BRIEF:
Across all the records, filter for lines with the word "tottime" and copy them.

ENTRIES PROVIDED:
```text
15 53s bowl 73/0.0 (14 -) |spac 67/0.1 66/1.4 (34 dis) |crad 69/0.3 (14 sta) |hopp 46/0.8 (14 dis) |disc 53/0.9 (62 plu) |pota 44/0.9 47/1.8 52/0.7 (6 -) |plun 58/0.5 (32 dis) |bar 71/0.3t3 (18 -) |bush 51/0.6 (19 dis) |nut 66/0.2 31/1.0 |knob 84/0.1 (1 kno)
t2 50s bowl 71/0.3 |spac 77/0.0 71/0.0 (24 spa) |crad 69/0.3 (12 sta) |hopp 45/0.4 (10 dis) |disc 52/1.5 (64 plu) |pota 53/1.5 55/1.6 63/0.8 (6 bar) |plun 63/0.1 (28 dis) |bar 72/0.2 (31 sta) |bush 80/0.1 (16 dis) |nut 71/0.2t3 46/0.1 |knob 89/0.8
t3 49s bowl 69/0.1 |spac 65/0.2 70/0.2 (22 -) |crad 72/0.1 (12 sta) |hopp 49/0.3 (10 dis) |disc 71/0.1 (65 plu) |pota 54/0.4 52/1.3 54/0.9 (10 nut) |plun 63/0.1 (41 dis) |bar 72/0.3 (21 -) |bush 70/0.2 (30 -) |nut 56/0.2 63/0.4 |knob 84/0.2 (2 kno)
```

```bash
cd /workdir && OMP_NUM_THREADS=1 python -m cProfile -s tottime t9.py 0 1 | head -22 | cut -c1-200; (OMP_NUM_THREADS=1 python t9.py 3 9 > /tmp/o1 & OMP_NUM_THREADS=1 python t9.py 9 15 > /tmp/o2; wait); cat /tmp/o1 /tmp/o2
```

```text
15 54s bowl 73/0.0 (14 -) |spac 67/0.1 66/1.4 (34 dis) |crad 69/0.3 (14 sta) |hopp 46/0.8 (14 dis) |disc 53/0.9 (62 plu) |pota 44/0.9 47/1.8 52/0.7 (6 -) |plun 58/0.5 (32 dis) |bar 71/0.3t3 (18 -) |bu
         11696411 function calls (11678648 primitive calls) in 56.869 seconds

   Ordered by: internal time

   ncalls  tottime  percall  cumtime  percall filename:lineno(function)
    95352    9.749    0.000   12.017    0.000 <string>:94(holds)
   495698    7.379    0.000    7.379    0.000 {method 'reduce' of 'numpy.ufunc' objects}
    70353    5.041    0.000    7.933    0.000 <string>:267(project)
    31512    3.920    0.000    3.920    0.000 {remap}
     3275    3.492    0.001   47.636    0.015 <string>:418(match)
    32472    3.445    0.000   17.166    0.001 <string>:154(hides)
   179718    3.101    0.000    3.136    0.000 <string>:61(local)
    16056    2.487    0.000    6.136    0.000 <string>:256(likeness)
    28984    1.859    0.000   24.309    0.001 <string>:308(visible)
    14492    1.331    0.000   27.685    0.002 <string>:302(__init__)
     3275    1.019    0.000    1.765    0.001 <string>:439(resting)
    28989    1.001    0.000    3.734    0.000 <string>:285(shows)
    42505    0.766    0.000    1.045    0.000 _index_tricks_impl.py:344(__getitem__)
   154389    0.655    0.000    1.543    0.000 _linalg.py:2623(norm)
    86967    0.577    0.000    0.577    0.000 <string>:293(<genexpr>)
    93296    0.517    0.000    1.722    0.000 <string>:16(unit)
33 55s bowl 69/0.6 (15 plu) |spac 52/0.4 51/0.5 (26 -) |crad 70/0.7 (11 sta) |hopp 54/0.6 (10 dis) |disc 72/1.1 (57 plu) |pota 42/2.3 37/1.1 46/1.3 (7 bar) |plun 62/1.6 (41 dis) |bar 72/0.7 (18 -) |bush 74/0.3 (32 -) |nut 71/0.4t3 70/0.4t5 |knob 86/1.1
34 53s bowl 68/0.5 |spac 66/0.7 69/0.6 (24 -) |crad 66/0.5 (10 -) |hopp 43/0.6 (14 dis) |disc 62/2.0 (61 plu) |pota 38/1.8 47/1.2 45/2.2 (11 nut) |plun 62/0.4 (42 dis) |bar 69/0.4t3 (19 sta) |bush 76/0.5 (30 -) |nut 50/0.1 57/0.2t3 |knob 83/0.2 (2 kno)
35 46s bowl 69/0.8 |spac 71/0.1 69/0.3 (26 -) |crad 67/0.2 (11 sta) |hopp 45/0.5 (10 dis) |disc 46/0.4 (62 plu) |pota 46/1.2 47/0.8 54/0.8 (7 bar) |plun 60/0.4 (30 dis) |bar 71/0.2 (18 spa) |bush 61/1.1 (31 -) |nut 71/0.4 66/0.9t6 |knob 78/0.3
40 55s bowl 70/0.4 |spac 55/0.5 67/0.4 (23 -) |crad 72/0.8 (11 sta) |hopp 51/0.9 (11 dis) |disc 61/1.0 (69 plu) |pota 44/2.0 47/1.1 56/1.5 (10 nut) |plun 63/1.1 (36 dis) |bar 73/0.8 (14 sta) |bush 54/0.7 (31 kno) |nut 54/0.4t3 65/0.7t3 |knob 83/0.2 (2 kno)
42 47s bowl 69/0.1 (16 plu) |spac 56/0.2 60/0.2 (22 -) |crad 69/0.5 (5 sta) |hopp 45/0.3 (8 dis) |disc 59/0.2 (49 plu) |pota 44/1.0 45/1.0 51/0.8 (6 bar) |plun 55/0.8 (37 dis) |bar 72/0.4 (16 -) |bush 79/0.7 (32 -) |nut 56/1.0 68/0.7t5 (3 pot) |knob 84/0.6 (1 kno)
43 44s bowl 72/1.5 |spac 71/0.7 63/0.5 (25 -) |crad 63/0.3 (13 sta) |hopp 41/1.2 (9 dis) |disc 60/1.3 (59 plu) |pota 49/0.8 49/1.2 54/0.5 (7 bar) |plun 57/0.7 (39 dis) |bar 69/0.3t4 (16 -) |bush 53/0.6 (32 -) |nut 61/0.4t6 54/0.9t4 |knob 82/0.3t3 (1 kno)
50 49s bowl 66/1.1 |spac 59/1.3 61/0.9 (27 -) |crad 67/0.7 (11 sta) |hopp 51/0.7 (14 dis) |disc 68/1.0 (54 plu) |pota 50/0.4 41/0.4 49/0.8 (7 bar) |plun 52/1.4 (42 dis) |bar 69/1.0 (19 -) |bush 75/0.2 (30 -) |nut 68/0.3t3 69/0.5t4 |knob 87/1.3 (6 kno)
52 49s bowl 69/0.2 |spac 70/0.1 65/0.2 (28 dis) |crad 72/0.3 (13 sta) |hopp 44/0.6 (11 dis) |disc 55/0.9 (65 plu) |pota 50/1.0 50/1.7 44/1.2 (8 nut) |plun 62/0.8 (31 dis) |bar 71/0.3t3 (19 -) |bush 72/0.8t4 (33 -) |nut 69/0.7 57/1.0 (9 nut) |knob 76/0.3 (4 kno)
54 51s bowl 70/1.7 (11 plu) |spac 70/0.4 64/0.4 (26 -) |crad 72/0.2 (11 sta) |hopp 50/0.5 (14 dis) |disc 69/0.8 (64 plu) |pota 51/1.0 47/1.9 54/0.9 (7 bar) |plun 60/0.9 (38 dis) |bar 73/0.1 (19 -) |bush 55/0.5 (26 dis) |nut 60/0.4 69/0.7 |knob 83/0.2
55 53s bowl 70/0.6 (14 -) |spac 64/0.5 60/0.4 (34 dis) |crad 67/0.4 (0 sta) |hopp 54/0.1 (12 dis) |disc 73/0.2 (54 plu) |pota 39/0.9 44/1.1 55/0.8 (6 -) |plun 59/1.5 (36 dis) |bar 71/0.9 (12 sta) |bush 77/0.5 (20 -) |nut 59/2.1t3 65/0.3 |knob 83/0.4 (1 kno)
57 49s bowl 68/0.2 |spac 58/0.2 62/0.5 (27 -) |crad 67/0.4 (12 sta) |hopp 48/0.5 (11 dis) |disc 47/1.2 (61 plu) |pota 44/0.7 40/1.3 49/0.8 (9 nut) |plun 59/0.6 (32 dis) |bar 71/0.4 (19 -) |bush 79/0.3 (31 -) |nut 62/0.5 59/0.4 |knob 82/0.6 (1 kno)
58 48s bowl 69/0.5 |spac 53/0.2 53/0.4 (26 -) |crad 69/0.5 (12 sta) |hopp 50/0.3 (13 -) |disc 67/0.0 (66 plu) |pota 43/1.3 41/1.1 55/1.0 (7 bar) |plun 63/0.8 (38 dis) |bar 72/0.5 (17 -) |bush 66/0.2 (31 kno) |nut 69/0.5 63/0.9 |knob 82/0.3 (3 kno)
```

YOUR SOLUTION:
cd /workdir && OMP_NUM_THREADS=1 python -m cProfile -s tottime t9.py 0 1 | head -22 | cut -c1-200; (OMP_NUM_THREADS=1 python t9.py 3 9 > /tmp/o1 & OMP_NUM_THREADS=1 python t9.py 9 15 > /tmp/o2; wait); cat /tmp/o1 /tmp/o2
   ncalls  tottime  percall  cumtime  percall filename:lineno(function)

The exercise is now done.